Australian leukemia survivor creates smart inclining bed for nursing homes
PTI May 14, 2019
A young leukemia survivor in Australia has created a low cost smart inclining bed for nursing homes which he says can help prevent patients from falling and also pressure sores.
Nikhil Autar, who was diagnosed with leukaemia at the age of 17, was inspired to pursue an idea to create affordable hospital beds after he lost a couple of his friends to preventable incidences. "One was 28 when she fell in the bathroom. Being a medical researcher, I had the ability to look through papers and start reading into these preventable things some of the biggest killers are things like falls and pressure sores," he said.
Autar, a medical student of the University of New Southwales (UNSW), said that hospital beds reduce the rates of falls by 30 per cent when compared with facilities equipped with generic beds. "When I looked up the literature, I saw that facilities with hospital beds had lower rates of falls because they help people sit up and get up that's how the Smart Inclining Beds came to be," he added.
The 25-year-old founded the startup - Get To Sleep Easy - with the University of NSW Business School student Sachin Kinger creating smart beds at a fraction of the cost of expensive hospital beds. "Hospital beds are too big, too clunky, too expensive, and mats that can detect pressure sores cost around 6000 dollars a pop," he said.
"We invented the Smart Inclining Bed, a device that sits on top of your bed and doesn't require a frame. It uses a combination of motors and air inflation to lift you up which reduces the price point to a tenth of a hospital bed," Autar was qouted as saying by the UNSW. The bed is accompanied by a mobile app "Centred Around You" that uses proprietary technology to map patients' movements, breathing patterns and heartbeat.

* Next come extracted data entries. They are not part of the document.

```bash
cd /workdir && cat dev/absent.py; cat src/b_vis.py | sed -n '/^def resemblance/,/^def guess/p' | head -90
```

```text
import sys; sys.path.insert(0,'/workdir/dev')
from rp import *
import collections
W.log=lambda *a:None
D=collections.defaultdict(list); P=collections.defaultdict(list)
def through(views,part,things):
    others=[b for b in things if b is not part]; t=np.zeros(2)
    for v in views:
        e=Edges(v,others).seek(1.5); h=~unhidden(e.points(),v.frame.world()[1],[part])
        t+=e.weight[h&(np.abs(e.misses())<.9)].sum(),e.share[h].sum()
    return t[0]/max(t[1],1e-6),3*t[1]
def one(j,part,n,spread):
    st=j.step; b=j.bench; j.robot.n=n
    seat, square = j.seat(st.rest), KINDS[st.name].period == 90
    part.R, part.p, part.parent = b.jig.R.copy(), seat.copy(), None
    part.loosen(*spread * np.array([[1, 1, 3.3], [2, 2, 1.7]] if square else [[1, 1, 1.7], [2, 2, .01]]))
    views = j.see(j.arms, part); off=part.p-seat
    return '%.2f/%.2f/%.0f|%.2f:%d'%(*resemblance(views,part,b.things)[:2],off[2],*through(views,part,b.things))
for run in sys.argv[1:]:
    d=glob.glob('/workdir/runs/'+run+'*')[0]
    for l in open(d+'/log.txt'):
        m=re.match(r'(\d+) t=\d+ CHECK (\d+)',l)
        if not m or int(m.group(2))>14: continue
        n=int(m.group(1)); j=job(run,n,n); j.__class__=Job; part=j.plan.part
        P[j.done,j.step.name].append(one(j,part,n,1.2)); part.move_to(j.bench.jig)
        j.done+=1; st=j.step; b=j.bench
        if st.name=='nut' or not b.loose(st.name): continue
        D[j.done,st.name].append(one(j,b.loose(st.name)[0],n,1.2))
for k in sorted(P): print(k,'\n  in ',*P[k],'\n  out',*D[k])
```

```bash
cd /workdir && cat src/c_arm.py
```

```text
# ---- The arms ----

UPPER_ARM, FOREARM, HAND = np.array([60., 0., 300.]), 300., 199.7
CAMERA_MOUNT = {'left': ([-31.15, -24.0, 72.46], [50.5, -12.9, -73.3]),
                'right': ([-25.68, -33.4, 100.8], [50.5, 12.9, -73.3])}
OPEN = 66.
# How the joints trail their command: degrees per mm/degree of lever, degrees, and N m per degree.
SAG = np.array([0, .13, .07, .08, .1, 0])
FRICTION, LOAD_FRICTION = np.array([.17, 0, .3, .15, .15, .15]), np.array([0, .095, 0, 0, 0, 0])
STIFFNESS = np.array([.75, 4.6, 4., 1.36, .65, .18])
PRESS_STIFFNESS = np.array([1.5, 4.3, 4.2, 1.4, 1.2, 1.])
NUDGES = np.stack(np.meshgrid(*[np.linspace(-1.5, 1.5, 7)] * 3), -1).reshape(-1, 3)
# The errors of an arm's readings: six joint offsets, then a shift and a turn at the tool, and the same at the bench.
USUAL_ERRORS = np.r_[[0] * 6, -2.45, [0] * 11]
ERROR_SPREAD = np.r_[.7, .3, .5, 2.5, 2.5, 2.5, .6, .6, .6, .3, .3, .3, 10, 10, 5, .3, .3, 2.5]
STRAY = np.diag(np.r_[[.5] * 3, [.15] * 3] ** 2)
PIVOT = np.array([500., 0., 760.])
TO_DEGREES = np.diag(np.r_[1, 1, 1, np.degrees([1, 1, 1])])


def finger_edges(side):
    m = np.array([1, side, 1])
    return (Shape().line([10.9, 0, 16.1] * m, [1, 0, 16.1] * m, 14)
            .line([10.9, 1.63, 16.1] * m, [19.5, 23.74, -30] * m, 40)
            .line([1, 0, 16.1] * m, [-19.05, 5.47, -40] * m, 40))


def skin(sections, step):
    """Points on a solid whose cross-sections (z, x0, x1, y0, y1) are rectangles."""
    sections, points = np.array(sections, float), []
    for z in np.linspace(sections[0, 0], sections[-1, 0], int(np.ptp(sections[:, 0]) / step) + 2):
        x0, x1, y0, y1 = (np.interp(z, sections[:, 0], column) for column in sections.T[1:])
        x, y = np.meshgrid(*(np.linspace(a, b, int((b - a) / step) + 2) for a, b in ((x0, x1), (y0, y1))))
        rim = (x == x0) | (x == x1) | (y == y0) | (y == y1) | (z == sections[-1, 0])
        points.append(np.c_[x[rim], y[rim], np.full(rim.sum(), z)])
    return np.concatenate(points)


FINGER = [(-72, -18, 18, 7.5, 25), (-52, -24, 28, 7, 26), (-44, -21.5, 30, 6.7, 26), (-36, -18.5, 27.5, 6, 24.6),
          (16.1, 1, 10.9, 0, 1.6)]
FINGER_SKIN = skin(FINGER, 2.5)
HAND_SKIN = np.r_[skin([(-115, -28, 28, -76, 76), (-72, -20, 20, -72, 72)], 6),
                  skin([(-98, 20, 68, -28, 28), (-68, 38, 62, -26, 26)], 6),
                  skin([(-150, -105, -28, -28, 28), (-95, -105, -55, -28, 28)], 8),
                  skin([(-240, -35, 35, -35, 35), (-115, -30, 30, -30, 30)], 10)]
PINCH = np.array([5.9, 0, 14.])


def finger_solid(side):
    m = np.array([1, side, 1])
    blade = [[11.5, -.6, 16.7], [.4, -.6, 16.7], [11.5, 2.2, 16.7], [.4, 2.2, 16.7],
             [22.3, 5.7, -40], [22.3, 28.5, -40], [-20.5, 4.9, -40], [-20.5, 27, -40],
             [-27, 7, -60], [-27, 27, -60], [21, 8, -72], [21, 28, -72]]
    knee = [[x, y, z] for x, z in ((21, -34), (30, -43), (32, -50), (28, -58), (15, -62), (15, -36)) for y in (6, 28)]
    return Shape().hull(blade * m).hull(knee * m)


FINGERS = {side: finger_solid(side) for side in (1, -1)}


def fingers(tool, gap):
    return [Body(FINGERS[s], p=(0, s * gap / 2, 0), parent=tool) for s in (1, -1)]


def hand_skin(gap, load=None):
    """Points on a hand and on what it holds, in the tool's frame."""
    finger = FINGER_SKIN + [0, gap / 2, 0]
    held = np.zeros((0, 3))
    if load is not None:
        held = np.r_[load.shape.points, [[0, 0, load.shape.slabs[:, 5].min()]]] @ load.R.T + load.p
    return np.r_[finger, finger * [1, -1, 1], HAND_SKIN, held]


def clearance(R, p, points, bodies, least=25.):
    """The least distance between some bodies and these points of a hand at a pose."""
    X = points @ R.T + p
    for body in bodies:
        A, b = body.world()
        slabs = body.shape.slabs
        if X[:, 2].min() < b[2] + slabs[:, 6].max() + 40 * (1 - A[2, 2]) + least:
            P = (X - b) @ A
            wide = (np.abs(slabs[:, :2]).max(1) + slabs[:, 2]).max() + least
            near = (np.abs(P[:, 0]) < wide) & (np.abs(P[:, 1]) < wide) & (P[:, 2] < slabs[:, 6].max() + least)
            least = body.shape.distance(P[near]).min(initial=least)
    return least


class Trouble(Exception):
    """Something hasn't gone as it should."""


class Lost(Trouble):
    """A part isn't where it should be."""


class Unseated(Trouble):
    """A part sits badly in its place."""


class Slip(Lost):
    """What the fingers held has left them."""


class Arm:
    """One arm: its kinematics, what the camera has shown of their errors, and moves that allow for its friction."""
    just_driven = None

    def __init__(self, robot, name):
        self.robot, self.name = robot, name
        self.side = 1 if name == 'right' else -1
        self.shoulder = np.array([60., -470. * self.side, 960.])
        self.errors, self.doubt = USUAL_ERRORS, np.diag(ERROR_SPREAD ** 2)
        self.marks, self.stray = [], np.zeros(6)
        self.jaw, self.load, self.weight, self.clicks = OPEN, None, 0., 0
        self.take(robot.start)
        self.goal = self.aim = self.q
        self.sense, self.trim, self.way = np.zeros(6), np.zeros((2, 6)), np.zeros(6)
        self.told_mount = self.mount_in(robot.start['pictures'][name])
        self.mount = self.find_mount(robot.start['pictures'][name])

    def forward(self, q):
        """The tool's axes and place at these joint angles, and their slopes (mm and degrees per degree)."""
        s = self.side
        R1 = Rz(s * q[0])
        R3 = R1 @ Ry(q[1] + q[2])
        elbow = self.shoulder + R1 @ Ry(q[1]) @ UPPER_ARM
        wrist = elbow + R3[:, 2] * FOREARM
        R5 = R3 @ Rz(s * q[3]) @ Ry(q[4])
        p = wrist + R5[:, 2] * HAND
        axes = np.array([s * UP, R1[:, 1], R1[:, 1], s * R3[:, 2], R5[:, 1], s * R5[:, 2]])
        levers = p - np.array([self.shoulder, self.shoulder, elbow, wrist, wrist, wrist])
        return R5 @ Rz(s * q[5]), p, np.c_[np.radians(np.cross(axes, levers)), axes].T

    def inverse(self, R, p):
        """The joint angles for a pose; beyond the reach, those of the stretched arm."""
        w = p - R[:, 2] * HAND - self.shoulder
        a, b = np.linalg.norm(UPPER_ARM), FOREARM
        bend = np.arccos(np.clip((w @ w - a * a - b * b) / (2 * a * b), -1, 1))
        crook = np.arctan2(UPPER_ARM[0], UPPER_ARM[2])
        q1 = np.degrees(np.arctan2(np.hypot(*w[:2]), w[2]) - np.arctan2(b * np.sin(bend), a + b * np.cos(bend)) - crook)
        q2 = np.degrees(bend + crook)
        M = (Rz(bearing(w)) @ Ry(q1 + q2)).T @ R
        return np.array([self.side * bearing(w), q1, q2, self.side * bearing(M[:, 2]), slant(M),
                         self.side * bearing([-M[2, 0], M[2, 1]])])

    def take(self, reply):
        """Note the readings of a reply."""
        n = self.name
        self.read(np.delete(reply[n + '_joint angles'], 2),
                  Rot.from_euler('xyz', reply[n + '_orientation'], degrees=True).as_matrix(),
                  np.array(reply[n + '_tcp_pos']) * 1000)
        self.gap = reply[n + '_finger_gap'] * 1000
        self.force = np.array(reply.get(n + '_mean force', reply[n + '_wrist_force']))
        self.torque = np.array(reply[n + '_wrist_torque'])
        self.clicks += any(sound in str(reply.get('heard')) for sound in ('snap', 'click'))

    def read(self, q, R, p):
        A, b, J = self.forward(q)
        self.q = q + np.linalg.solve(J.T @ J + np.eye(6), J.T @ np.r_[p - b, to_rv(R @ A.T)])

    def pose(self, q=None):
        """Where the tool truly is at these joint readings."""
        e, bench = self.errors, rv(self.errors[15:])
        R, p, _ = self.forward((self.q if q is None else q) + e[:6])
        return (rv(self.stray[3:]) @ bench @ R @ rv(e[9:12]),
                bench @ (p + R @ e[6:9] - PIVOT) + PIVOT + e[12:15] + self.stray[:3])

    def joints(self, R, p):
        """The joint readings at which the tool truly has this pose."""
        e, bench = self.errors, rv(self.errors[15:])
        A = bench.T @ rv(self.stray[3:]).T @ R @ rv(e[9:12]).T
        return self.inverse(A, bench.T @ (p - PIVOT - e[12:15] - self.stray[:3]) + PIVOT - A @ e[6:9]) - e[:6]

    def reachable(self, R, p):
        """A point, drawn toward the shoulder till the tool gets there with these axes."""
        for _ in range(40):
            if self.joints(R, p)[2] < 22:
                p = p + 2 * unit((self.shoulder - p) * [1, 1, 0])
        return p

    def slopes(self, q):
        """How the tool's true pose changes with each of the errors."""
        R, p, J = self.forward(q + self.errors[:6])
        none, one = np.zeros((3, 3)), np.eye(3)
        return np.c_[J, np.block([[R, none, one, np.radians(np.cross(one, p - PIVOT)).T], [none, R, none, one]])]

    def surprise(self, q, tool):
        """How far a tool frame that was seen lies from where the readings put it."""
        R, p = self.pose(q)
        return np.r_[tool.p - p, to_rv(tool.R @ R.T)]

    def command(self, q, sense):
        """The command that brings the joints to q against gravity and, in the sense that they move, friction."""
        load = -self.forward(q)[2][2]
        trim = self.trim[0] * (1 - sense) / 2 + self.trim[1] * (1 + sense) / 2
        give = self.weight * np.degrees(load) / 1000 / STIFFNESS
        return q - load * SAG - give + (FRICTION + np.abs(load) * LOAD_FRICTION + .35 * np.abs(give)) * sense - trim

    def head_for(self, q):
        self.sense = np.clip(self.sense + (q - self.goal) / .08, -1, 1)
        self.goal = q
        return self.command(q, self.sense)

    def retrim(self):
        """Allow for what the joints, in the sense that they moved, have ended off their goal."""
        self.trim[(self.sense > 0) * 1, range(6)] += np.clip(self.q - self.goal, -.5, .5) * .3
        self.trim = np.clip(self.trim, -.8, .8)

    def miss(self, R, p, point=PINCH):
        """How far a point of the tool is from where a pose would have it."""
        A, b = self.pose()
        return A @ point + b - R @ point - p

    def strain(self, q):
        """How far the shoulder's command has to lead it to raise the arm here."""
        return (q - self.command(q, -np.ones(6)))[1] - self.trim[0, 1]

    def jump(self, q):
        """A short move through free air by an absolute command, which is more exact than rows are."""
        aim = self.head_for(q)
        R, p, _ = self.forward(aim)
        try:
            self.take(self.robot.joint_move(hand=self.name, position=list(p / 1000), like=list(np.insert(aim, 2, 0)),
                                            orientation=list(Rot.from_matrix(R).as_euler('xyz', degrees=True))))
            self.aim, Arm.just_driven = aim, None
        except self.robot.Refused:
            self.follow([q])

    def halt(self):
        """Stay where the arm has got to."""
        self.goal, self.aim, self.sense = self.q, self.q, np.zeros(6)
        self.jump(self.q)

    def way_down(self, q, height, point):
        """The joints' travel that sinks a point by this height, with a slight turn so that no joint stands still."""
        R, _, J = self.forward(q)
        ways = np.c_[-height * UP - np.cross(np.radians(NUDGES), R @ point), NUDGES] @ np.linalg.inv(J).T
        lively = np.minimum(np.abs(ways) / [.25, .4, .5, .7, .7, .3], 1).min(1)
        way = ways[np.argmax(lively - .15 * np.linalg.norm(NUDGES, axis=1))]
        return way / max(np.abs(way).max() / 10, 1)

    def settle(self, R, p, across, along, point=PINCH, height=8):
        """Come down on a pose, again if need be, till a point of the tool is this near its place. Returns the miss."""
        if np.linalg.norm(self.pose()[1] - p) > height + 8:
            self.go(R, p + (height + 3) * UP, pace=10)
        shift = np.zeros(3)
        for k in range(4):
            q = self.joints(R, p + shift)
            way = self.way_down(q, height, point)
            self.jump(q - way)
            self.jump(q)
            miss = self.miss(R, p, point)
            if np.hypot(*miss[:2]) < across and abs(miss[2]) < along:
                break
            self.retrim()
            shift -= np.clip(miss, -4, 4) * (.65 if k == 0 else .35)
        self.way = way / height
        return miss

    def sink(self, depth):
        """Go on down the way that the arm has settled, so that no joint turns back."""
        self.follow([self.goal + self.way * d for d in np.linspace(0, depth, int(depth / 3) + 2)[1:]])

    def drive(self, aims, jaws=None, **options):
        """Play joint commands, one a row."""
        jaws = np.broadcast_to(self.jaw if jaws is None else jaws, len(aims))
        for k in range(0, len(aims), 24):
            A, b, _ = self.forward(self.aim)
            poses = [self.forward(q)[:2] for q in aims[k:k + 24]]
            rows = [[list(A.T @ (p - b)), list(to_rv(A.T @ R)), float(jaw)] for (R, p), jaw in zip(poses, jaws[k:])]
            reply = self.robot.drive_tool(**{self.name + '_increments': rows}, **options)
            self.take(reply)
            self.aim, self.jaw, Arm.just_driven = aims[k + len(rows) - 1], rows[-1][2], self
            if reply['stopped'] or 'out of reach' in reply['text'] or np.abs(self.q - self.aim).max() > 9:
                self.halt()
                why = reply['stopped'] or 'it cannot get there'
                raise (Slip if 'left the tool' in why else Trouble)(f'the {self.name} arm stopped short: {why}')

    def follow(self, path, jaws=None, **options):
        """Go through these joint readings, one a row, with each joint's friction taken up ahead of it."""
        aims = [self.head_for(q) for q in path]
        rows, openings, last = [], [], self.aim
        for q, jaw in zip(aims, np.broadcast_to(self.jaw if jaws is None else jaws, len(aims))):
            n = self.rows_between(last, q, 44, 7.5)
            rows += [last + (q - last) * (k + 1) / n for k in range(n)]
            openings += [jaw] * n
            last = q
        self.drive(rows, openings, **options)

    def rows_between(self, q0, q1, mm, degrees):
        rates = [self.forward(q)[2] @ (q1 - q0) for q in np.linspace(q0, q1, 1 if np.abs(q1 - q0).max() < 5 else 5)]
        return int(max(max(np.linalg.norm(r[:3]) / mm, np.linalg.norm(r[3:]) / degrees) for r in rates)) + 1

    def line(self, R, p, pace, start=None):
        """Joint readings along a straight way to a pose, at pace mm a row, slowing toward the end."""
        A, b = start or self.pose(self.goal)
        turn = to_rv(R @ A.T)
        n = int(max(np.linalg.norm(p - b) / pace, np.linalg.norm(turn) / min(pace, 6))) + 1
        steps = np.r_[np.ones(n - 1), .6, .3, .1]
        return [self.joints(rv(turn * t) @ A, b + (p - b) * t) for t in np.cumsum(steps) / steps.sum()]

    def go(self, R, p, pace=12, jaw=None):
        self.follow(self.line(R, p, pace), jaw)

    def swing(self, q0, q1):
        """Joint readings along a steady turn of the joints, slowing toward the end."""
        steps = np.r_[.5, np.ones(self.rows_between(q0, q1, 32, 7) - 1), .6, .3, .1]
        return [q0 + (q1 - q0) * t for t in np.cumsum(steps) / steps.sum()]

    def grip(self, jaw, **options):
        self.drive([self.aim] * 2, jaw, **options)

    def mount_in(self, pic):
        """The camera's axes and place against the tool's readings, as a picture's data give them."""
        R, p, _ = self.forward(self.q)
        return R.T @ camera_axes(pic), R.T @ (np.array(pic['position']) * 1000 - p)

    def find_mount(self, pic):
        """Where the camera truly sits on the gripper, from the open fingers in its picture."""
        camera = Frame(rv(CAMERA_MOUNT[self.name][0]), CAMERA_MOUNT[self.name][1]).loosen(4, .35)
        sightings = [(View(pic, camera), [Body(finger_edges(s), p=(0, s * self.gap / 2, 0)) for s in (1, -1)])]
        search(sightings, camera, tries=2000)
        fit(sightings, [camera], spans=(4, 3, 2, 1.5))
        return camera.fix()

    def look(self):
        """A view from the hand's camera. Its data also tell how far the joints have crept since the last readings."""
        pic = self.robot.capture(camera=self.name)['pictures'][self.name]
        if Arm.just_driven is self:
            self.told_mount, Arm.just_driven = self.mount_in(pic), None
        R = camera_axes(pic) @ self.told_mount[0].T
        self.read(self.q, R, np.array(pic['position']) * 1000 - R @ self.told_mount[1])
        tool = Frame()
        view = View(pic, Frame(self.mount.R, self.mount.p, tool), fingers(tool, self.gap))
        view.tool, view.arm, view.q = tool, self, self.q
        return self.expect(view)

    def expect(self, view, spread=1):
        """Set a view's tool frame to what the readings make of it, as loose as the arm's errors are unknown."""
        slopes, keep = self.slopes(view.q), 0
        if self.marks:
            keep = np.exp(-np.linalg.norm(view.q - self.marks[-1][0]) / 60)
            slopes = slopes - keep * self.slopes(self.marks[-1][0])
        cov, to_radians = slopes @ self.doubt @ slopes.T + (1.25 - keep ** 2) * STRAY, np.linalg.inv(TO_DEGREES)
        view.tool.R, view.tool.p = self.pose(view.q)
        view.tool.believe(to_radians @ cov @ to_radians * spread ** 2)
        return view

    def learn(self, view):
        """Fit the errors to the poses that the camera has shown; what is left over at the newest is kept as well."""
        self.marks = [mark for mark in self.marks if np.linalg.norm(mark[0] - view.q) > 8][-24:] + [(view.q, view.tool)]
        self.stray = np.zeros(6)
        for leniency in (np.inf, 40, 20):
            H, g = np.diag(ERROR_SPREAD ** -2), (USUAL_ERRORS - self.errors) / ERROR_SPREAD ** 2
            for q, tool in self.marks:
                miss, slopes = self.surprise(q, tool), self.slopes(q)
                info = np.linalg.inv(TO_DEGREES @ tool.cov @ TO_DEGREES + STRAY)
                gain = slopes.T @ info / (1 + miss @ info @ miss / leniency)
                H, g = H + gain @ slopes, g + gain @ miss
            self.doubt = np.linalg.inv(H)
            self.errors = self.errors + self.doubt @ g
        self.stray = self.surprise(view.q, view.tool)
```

"The app can alert nurses, as well as loved ones, that someone is at risk of a pressure sore, if they've fallen or if they've stopped breathing," the UNSW student said. Pressure sores and pneumonia are some of the biggest killers in Australian hospitals and nursing homes. "Pressure sores cost Australia 1.6 billion dollars annually, they can take years to heal and I've had a few myself," Autar said.
"We want to make something that will actually help doctors so they can focus on those harder patients to treat and give them more time when they need to. Pneumonia often can't be prevented, but encouraging people to sit up reduces time spent in hospital by 35 per cent," he said.
"I knew from having pressure sores and pneumonia myself that this was such a big problem and that it took so much time, money and resources out of places," he added.
Autar said the company was working with world's leading researchers and doctors in the Clinical Excellence Commission of Australia, Liverpool Hospital and some researchers overseas as well at the University of Pennsylvania. He plans to expand "Get To Sleep Easy" to take on the future aging population in the developing world.
"We are making medical devices and working with developing world NGOs to create affordable hospital beds that reduces rates of complications," the founder said.
"The big long-term goal is bridging the gap between home and health care that currently exists because the aging population is set to double by 2030. In the developing world there are higher life expectancies, so there will be another boom in aging populations that comes in," Autar said.